Thu 28 Jan 2016, 12:25 GMT

Global Vision Market Report


Market report from Global Vision Bunkers B.V.



Oil steadied this morning, well off a 12-year low set earlier in the month, supported by the possibility that major producers may cooperate to cut production.

Oil futures kicked off Wednesday in a bearish market environment. The technical constellation pointed to selling signals and the API's report indicated massive builds in US crude oil inventories. Even so, oil futures didn't lose much ground in the first half of the day as investors stayed on the side-lines ahead of the release of the DOE's data and the announcement of the FOMC's meeting results. Although the Stochastic indicator had generated selling signals at the Brent and the WTI chart in the morning, oil prices kept consolidating as market players remained cautious. Oil futures had already started to consolidate at the beginning of this week. The DOE's report was interpreted as bullish and so oil prices surged in late-afternoon trade. Moreover, Russian officials Wednesday evening implied that there had to be talks with OPEC-members over possible output cuts. That is why oil futures held steady until the night. The FOMC's meeting didn't bring about any breaking news but the USD declined after the meeting results had been announced. This bolstered oil futures in London and New York, which settled with considerable gains.

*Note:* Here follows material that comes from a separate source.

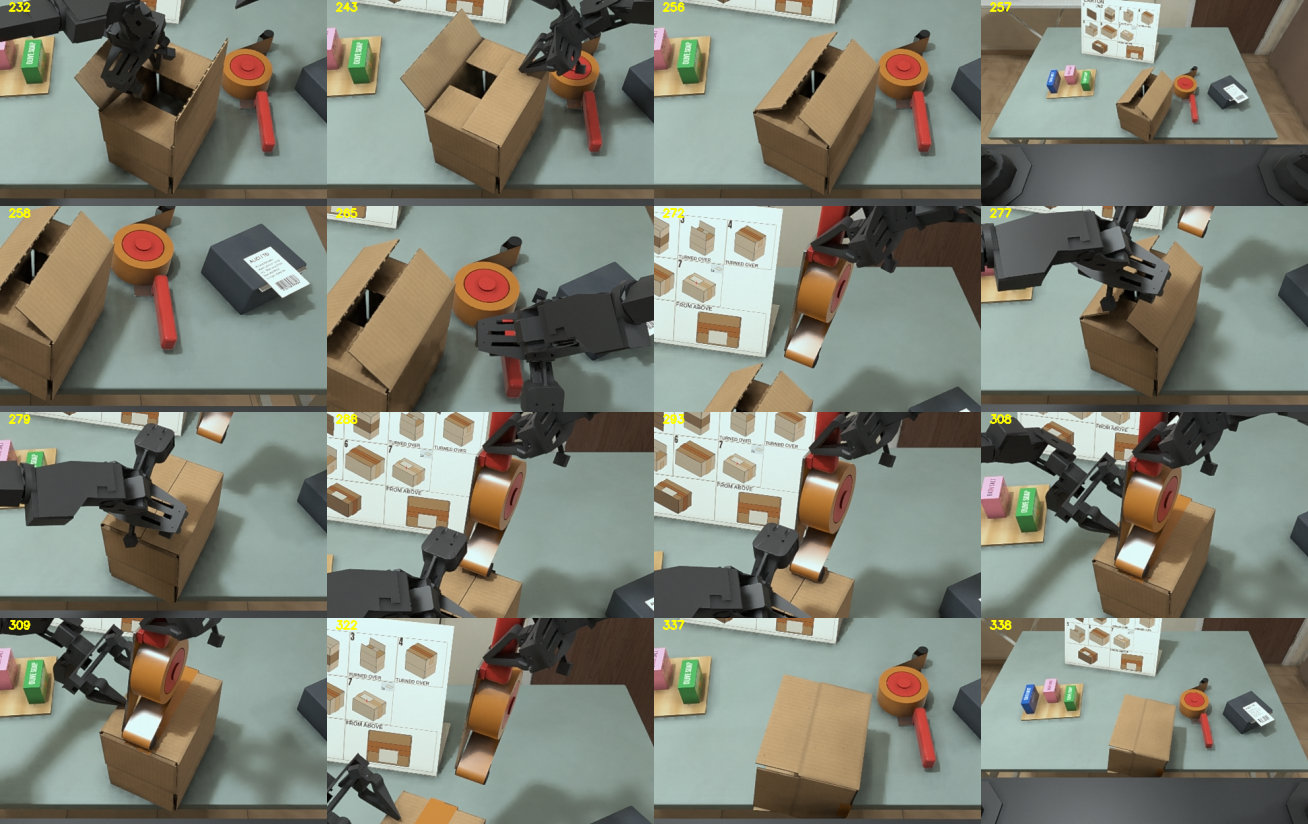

ICE Gasoil contract for February delivery settled at 292.00 USD on Wednesday, this is 9.25 USD above Tuesday's settlement. With some 48,900 deals, the traded volume (front month) was below average.

The Stochastic briefly gave off selling signals on Wednesday. However, the indicator has already turned neutral again at ICE and NYMEX charts. It will only generate fresh selling signals if its lines clearly cross once again. Brent's break above the 21-period moving average generated further upward potential whereas WTI and Gasoil failed to exceed this marker. If these contracts surpass the 21-period moving average in the course of the day, there would be bullish cues which might lead to further technical buying. For the time being, the technical constellation remains neutral, though, as decisive signals are still lacking.

U.S.

Nymex above average: Oil futures hovered near Wednesday's highs in electronic trading this morning, still buoyed by the DOE's data and the (faint) outlook on cooperation between OPEC and Russia. The traded volume at NYMEX is far above average this morning. Investors are now waiting for the European financial and forex markets to open as well as on the economic indicators due today.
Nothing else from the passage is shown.